The making of the Haunted Pond score began on May 5, 2020, when the team of artist Jill R. Baker and Fox (then age 6) performed a first creative encounter within the wildly green R.A.W. pasture. The Haunted Pond score draws on a Secretome “mapping” technique developed by the R.A.W. as an experimental method for co-composing stories with/in hidden ecological energies. The basic choreography invites participants to explore ecologies of specific places in new ways, through images of microscopic microbial cultures gathered within them. These images become both portals and “maps” that lead into deeper connection with places’ hidden layers. On this first May encounter, the R.A.W. PostLibrary at the edge of the pasture presented Jill and Fox with basic Secretome culturing tools (petri dishes, swab sticks, and an older Secretome pasture “map” made from the muzzle microbiome of one of its grazers). With these tools in hand, they entered the pasture and wandered amidst its more visible landmarks and hidden flows and presences. Allowing Fox’s playful exploration to generate instructions for a sequence of actions, Jill created a written score. The R.A.W. crew processed the cultures of the day into Secretome maps, which the kids were then invited to use as they might in the dry pasture and empty pond in the fall 2020 and beyond.

Created through playful encounters and sustained attention in the midst of uncertain times, The Haunted Pond (A Secretome Score) grounds in lived experiences of time and change in specific places. Over two years of changing seasons, we’ve continued to engage the written score, Secretome maps, and various modes of improvisation together in the R.A.W. pasture in different ways. The small manmade pond, which swells and then evaporates seasonally, is a source of special attention and attraction. Around the pond’s ever-changing edges and reflective surfaces, the work has continued to grow and evolve through unpredictable events and time-flows—smoke and fog, mud and cracked earth and ashes. The video made by Jill gathers from different occasions over springs, summers, falls, and winters, drawing on lines and flows made by local microbial cultures and the traces of children playing across rising and falling waters and moving shadows.

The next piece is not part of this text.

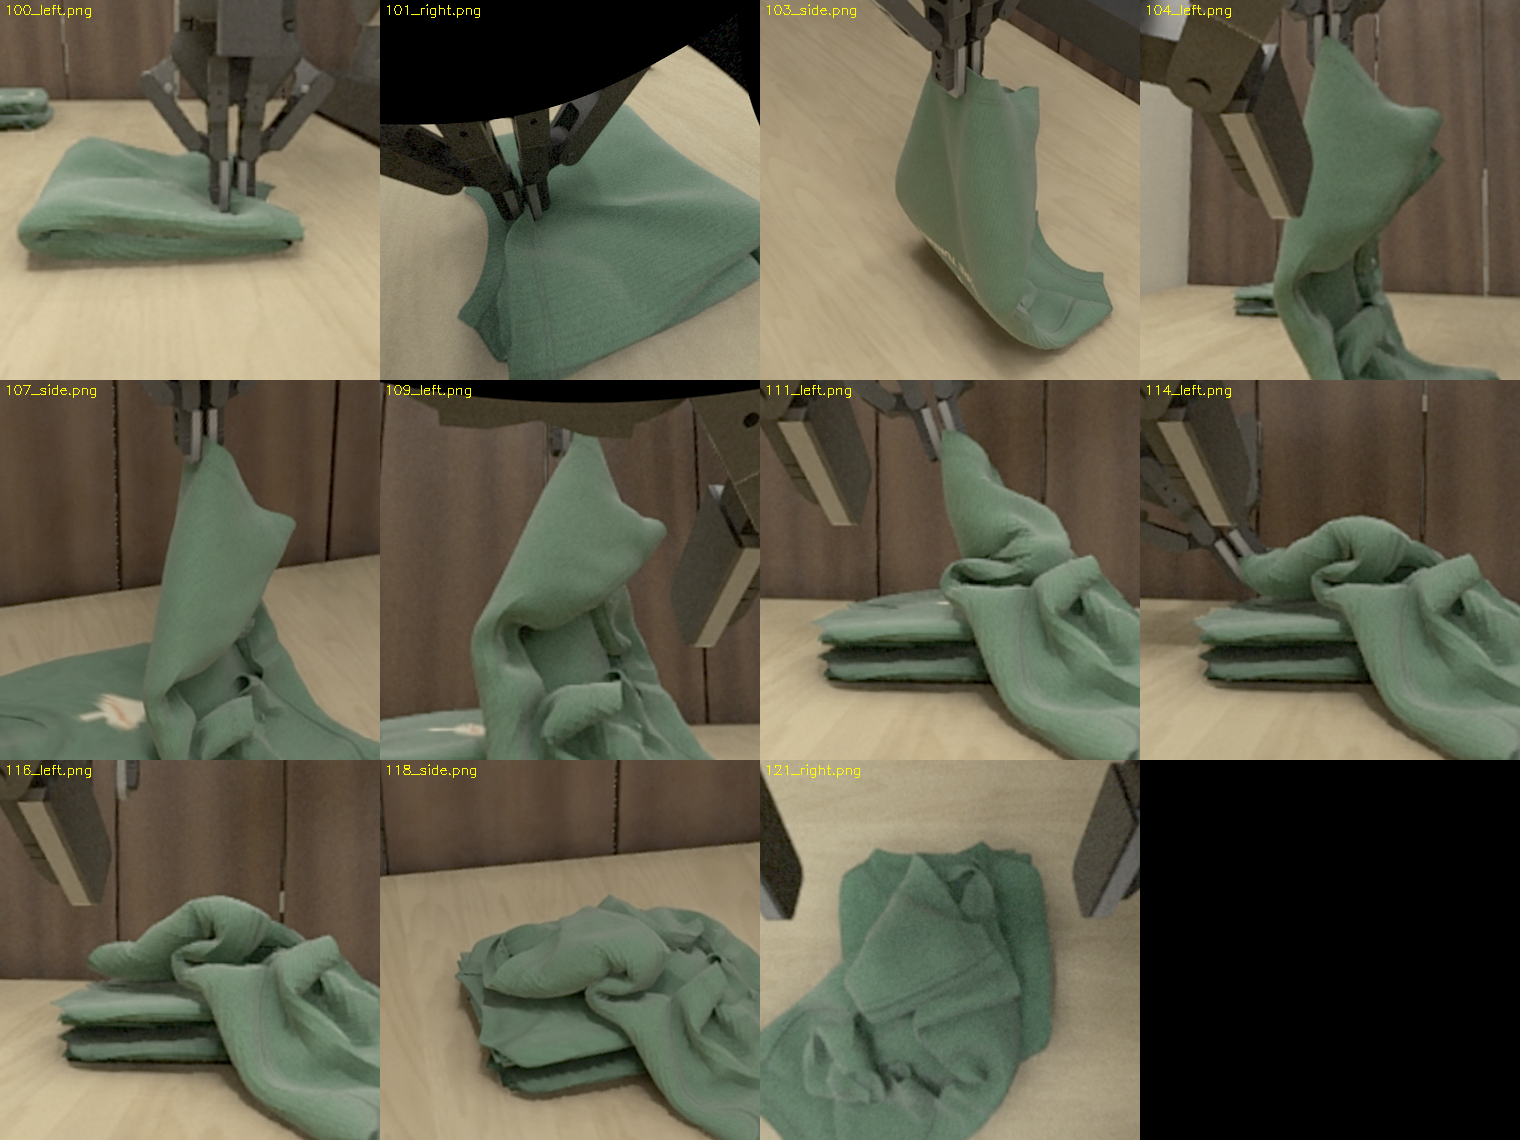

Within the reflections of time and shifting horizons of place at play in this project, we would like to invite others to take part in engaging this multi-year score. We invite proposals for experimental time-based performances (including but not limited to music, sound, dance, writing, visual art . . .), drawing on, responding to, or expanding any element of the written and/or graphic score–into other significant ecologies, durations, and sustained encounters. Intergenerational teams are encouraged. Please send questions and proposals in .pdf form to ruralalchemyworkshop@gmail.com

Get ready for an awesome display of R.A.W. power . . .

In November of 2021, the R.A.W. enjoyed a residency as the first fellow of the University of Oregon’s Center for Art Research/Knight Campus Project Incubator program. This residency took place inside the sparkling new Phil and Penny Knight Campus for Accelerating Scientific Impact, located on the banks of the old Millrace waterway across from the Urban Farm and the Millrace studio complex in Eugene. This program offers Oregon artists the opportunity to connect with the cutting-edge technical-scientific resources available at the Knight Campus, alongside artistic and scholarly nodes in the broader UO community.

This CFAR Project Incubator (CPI) presents compelling new directions for the R.A.W., which has always been grounded in messy, mostly DIY modes and methods. For the initial proposal, I put forth the idea of engaging Knight Campus expertise and resources to engineer a system to provide solar power for the R.A.W. PostLibrary, perhaps to run a video display (I was vaguely thinking of screening videos at night for passing wildlife, inspired by the neighbors’ trail-cam images of bobcats, mountain lions, and black bear, to name a few). But then a conversation with CFAR director Brian Gillis raised the specter of alternative-alternative power: what might some options be beyond solar? In considering this question – perhaps even while mucking out Aliass’s stall, where I tend to do my best thinking – the ultimate source of R.A.W. power presented itself as the perfect answer: the R.A.W. PostLibrary must be powered by manure compost.

So began an ongoing quest to transform the hot microbial processes of manure composting into a modest source of power for the R.A.W. PostLibrary. With technical and material support from the brilliant engineers in the UO Technical Sciences Administration and Knight Campus (Geordi Helmick, Jeffrey Garman, and Clifford Dax), engineering and fabrication are underway for an experimental compost-power system using thermoelectric-generating (TEG) components that *might* eventually generate a small amount of voltage through temperature differential between hot ass compost and cold flowing water from the R.A.W. pulping pond. I say “might” because many aspects of this system have yet to be determined–first and foremost being the question of whether I can get the R.A.W. compost hot enough to make a difference.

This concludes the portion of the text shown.